“Ella soñó un accidente y al despertar vio la noticia con los mismos detalles.”
Laura no pudo dormir después de oír aquella frase susurrada en su propia casa:
—Aún no ha pasado.
Era la misma voz de la mujer del sueño.
La misma que la miraba desde el auto destrozado.
La misma que parecía conocerla mejor que ella misma.
El reloj roto del pasillo continuó marcando tic tacs suaves, como si alguien invisible hubiera decidido devolverle la vida. Laura retrocedió hasta tocar la pared. El aire se volvió pesado, frío, espeso.
—¿Quién eres…? —susurró.
Pero no hubo respuesta.
Hasta que el silencio empezó a dibujar una sombra en el reflejo del vidrio. Una figura femenina, de cabello castaño, vestido azul… y un rostro lleno de un dolor antiguo. El mismo rostro del sueño.
Laura cerró los ojos. Los abrió. La sombra seguía ahí.
Entonces, la mujer habló:
—No vine por mí. Vine por ti.
Laura sintió la garganta cerrarse.
—¿Por mí? ¿Por qué?
La figura se acercó hasta quedar a centímetros del vidrio.
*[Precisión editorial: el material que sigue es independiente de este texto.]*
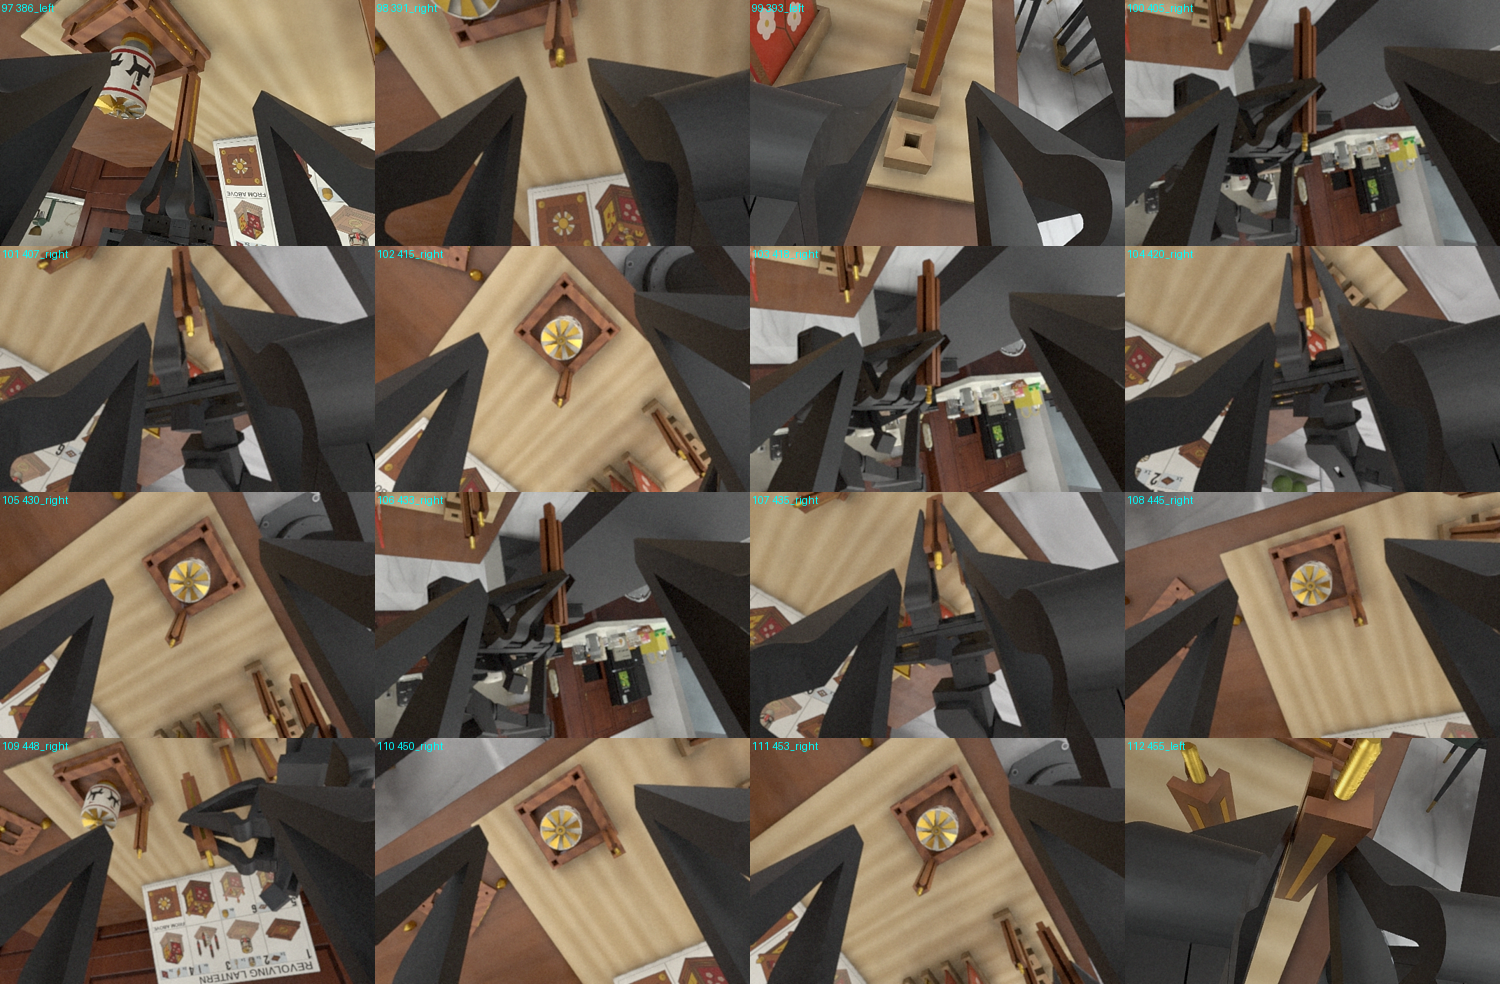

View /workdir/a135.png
—Porque lo que viste no era un accidente pasado… sino el tuyo.
—¿El mío?
—Sí. Y aún estás a tiempo de cambiarlo.
Laura negó.
—Los sueños no predicen el futuro.
La mujer sonrió con tristeza.
—No eran sueños. Eran avisos.
El corazón de Laura empezó a latir desordenado.
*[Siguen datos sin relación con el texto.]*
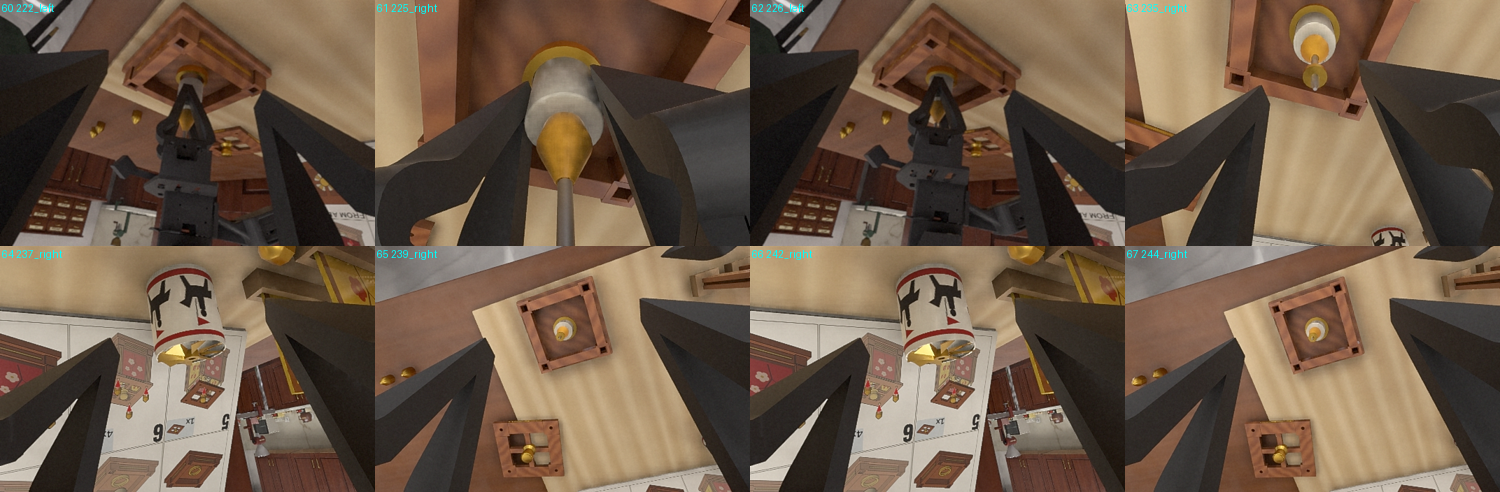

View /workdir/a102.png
Las imágenes regresaron a su mente:
El auto negro.
El frenazo.
La mirada.
La hora exacta.
11:07.
—¿Cuándo ocurrirá? —preguntó Laura, temblando.
La mujer levantó su mano y señaló el reloj.
El segundero estaba por llegar al número siete.
—Cuando la aguja toque ese punto… tu destino comenzará.
Laura corrió hacia la puerta.
Tenía que salir. Tenía que huir.
Pero justo cuando tocó el picaporte, el mundo pareció romperse en un estallido de luz.
Se encontró de pie en la carretera del sueño.
Oscura. Vacía.
El viento helado le cortaba la piel.
—No… no puede estar pasando —susurró.
Un sonido familiar se acercó: el motor de un auto.
Laura dio un paso atrás.
El auto apareció entre la niebla.
El mismo modelo.
La misma velocidad peligrosa.
Y entonces vio algo que no había visto en los sueños:
Ella estaba en medio del camino.
Y también estaba dentro del auto.
Dos versiones de sí misma enfrentadas por el destino.
La mujer del vestido azul salió de la oscuridad y tomó su mano.
—No soy otra persona, Laura —dijo suavemente—.
Soy la versión de ti que murió en este accidente hace seis años.
Laura sintió que todo el aire se escapaba de su cuerpo.
—Pero… yo estoy viva.
—Porque se te dio una segunda oportunidad —respondió su reflejo—.
Pero el destino siempre intenta cerrarse.
El auto seguía avanzando.
Rápido.
Sin frenos.
—¿Qué hago? —preguntó Laura desesperada.
—Elige —dijo su otra yo—.
Huir… o enfrentarlo.
Cambiarlo… o repetirlo.
Laura cerró los ojos.
Recordó cada sueño.
Cada aviso.
Cada detalle que el universo le había dado.
Y cuando los abrió, dio el paso que nunca se había atrevido a dar en su accidente original:
Se quitó del camino.
El auto pasó a unos centímetros, derrapó… y siguió recto hacia la barrera de contención, evitando la tragedia.
El destino, finalmente, había sido reescrito.
La otra Laura sonrió, iluminada por una paz suave.
—Gracias por salvarnos.
Y desapareció como niebla bajo el amanecer.
Laura cayó de rodillas, llorando.
No de miedo.
De alivio.
Esa mañana, cuando regresó a casa, el reloj del pasillo volvió a detenerse.
Tic.
Tac.
Silencio.
No volvió a moverse jamás.
Y Laura entendió que los sueños no siempre vienen a atormentarnos…
a veces vienen a darnos una segunda oportunidad.